IPRT Submission on Mental Health and Criminal Justice
27th April 2012
IPRT made a detailed Submission to the Cross Sectoral Group on Mental Health and Criminal Justice in April 2012.
The submission is available to download here.
Key Recommendations
- Where appropriate, those with mental illness should be diverted away from the criminal justice system and should be treated within a community setting.
- Sufficient investment and resources in mental health services in community-based settings are required in order to prevent mentally-ill individuals coming into contact with the criminal justice system.
- Statistics play an integral part in identifying the scale of mental illness present in the criminal justice system; the proper recording of incidences on mental health should be collated at each stage of the criminal justice system.
- Ttransparent and proper recording procedures on mental health should be implemented by the Irish Prison Service; if a prisoner is transferred, these records should also be transferred with immediate effect.

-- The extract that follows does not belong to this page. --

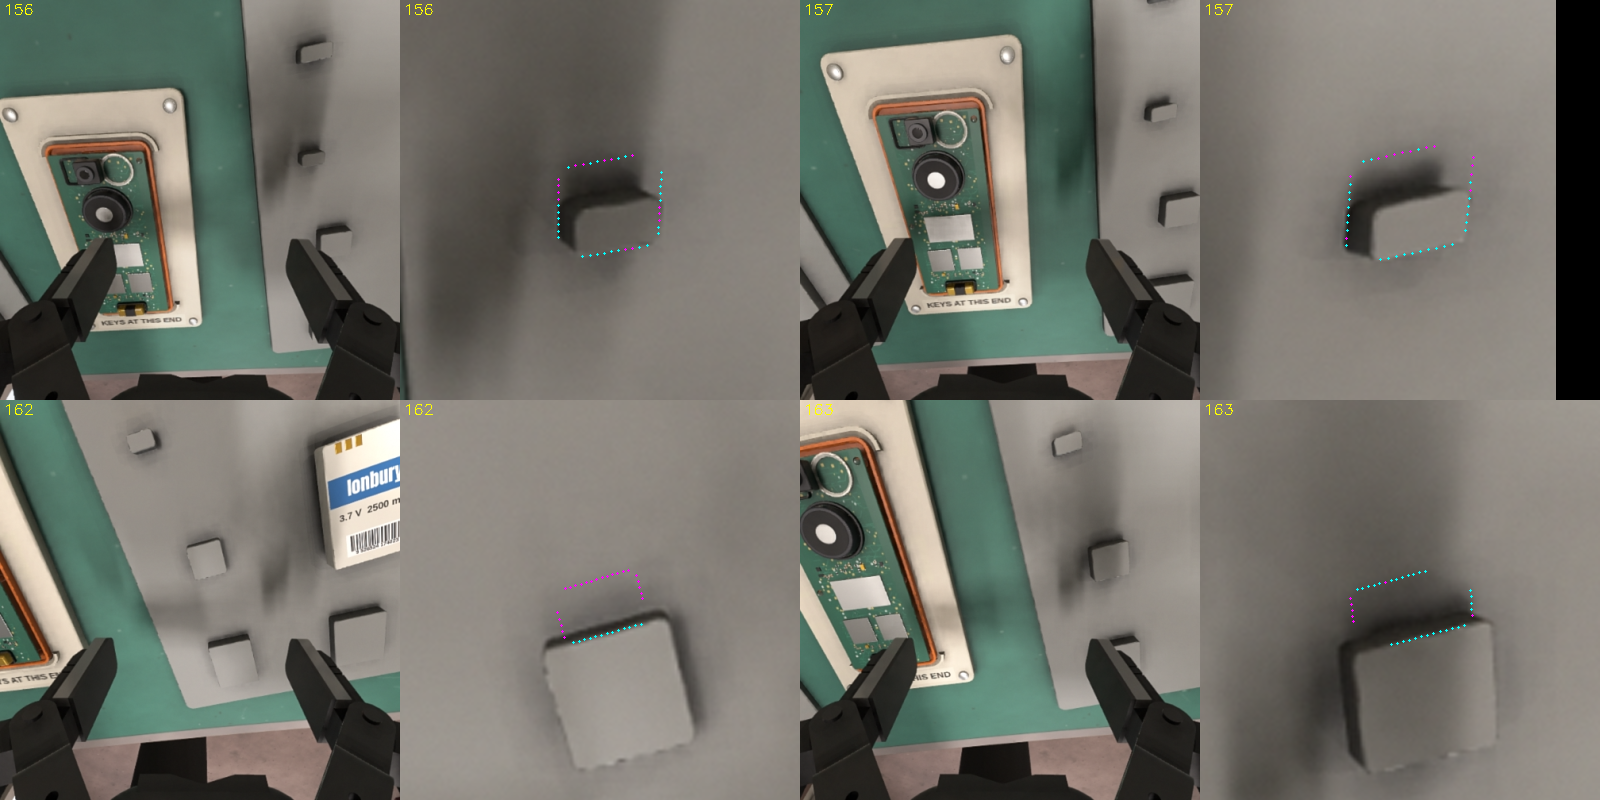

- IPRT continues to campaign for the elimination of the practice of detaining mentally-ill prisoners in observation cells. Instead vulnerable care units should be established with 24 hour supervision by a psychiatric nurse.

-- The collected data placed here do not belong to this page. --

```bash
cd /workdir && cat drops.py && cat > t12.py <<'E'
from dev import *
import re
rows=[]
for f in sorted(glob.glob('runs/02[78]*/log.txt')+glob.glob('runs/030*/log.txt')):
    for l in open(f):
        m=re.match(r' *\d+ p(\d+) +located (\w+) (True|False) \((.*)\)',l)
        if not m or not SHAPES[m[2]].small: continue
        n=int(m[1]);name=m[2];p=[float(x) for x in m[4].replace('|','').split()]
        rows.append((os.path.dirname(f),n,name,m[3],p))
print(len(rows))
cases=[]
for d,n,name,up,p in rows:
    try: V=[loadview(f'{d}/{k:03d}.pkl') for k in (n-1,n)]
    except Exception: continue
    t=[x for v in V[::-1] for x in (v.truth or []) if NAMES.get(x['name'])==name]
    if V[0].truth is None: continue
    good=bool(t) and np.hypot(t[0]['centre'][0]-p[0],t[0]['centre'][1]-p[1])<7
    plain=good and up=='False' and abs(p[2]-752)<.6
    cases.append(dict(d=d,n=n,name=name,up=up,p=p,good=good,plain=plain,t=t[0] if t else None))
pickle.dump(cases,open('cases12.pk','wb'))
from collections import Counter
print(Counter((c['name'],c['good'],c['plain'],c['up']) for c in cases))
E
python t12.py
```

- IPRT advocates for a shift away from pharmacological treatment and towards therapeutic interventions in tackling mental illness among prisoners.

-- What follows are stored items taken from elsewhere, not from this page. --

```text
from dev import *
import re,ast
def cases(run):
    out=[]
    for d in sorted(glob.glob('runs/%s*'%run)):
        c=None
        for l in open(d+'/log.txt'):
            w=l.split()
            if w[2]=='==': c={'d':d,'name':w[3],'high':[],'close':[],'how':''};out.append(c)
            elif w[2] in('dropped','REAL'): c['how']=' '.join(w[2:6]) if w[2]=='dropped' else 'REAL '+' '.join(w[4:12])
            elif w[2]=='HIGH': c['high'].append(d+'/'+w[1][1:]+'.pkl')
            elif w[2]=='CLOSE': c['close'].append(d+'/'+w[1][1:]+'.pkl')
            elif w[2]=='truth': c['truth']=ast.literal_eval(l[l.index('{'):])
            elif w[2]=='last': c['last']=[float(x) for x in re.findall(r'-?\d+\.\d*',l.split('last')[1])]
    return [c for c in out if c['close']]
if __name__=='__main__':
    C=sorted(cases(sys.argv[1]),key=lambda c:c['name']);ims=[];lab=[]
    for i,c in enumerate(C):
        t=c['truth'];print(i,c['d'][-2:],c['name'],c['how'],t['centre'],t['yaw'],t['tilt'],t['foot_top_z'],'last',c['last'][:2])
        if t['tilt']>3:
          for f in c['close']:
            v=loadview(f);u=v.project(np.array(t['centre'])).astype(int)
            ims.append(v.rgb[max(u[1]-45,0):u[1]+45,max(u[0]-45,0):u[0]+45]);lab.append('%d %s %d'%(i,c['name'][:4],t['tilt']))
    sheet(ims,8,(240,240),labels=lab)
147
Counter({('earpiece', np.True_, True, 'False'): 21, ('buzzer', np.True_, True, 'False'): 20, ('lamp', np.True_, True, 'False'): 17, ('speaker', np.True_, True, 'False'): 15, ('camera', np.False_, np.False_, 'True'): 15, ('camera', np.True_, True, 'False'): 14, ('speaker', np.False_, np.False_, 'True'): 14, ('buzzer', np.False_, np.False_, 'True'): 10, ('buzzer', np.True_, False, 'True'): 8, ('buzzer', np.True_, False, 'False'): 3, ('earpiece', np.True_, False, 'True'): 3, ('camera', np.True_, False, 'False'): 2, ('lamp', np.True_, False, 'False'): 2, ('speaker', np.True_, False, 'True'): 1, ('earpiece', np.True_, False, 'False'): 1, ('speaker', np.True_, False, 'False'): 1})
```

- Overcrowding and the elimination of ‘slopping out’ must to be addressed in order to enhance and facilitate positive mental health in the Irish prison system.
- Regimes which are full and varied will help reduce levels of mental illness in our prisons.
- All prison staff should receive awareness training regarding suicide and self-harm prevention in prisons.
- Additional spaces should be made available in psychiatric hospitals for the diversion of mentally-ill offenders.
- The mental health Prison in-reach and Court Liaison Service should be expanded across the entire prison estate.
- IPRT campaigns for children in the prison system to be provided with appropriate mental health services; there is also a need to expand the Cloverhill screening programme to provide for young offenders.
- IPRT advocates for the principle of equivalence of healthcare in the prison context should be equal to that in the community setting.
- IPRT advocates that, where appropriate, mentally-ill offenders should be imprisoned as a last resort.